Having to drop the stirrup so that he could maintain his hold on the reins in his left hand, the soldier accepted the tot into the crook of his right arm as Mrs. Benedict clambered into the saddle. As soon as she settled, the man turned and passed the youngest child up to the civilian, where that man settled the girl in front of him, tying the toddler against his chest with Isabella’s shawl.
The instant the soldier leaped back into his saddle, leaving the older of her daughters alone on the ground, Emmy began to wail, holding her arms up for her mother.

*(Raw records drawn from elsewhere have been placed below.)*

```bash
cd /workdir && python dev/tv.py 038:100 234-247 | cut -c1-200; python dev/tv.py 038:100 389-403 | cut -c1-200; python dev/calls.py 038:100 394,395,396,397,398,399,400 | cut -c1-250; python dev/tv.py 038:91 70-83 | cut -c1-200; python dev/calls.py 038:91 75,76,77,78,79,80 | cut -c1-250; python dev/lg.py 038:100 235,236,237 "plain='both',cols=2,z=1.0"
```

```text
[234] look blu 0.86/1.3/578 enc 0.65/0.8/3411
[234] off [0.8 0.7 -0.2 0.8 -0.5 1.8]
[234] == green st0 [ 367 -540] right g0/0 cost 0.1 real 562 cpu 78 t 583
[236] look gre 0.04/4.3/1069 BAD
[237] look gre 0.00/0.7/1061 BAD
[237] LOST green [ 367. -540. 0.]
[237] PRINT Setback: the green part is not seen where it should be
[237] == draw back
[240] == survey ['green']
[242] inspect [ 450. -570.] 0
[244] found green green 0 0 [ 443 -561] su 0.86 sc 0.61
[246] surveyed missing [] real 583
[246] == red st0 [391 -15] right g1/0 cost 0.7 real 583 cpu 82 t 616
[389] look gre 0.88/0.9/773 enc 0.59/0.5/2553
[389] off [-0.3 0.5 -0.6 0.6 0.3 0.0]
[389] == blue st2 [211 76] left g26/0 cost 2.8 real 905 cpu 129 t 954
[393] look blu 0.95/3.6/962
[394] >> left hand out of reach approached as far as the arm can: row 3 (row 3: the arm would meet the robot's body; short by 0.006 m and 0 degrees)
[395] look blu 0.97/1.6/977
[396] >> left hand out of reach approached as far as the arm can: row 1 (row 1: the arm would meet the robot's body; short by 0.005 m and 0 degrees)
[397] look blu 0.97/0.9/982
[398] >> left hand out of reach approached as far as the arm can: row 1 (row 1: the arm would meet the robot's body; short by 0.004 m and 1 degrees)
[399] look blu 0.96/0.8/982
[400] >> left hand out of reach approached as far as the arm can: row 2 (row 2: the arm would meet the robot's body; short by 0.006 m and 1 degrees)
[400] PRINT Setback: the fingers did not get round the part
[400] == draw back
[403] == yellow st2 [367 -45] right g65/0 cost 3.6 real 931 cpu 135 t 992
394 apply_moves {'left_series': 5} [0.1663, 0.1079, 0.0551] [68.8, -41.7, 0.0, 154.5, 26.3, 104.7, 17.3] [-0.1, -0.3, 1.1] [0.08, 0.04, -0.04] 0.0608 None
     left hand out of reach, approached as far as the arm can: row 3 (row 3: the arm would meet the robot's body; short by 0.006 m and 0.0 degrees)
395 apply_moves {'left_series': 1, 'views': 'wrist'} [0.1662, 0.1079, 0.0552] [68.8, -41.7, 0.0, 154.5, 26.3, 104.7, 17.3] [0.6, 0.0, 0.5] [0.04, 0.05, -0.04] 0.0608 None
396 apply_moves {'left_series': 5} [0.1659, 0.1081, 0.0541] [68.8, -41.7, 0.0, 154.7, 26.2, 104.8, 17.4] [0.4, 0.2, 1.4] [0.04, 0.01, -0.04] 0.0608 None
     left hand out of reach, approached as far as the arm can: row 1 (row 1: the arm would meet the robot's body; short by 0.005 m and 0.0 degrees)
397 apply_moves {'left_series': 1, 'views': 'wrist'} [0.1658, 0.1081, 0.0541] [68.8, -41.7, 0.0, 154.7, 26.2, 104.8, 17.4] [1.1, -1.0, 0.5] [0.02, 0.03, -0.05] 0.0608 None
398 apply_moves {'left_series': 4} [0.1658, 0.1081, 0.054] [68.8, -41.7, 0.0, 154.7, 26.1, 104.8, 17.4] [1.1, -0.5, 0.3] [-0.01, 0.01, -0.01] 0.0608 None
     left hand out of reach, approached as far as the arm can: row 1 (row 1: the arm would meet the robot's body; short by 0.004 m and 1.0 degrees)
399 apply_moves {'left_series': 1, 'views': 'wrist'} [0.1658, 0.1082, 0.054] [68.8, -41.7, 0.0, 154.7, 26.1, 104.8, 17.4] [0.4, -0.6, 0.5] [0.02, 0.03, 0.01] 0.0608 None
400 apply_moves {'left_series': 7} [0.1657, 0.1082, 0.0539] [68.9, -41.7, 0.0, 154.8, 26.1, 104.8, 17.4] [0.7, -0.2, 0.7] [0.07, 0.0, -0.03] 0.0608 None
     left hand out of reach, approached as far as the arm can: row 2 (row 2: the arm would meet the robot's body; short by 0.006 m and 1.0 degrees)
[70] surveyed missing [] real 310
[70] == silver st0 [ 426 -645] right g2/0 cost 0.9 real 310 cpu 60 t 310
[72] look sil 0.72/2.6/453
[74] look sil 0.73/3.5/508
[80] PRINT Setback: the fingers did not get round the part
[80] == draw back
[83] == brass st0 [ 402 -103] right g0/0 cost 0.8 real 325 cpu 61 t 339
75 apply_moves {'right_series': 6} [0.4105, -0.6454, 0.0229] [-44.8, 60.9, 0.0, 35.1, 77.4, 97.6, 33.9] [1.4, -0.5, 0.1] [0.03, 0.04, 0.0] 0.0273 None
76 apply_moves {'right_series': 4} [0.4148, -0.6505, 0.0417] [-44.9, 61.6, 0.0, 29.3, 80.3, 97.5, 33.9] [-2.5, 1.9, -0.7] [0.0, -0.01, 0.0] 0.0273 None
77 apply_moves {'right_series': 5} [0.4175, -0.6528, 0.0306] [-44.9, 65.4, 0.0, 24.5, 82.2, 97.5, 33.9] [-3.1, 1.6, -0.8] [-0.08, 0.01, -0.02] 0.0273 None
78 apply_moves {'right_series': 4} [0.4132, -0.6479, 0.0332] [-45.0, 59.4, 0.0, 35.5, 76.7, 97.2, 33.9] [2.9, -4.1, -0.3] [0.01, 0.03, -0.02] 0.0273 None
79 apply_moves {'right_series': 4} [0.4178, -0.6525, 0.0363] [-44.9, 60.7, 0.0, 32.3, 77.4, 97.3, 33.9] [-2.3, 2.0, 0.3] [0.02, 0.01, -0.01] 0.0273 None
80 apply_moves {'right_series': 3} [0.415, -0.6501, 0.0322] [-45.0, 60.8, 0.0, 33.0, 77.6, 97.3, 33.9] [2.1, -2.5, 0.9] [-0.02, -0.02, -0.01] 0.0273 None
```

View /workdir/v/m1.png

“I can’t leave her!” Isabella shrieked with terror that she would be forced away without her child.
“We ain’t going ’thout her!” the soldier hollered above the noise of snorting horses, cursing men, and gunfire gradually drawing closer and closer.
She watched him lean off the left side of his horse and hold down his long arm.
“Grab me!” he ordered.
The moment Emmy put her little hand up, the soldier latched hold of it and with a mighty heave swung the youngster onto the horse’s rump behind him.
“Snug up here, child!” he commanded as he pulled her against his back. “An’ hold on for your life!”
Mrs. Benedict watched her oldest daughter lock her blood-streaked arms around the soldier’s waist and stuff them into the man’s coat pockets.
“Ma’am—you hold on tight yourself and let the horse run fast as he’ll go!”
And with no more warning than that, she watched both men bolt away with her two children.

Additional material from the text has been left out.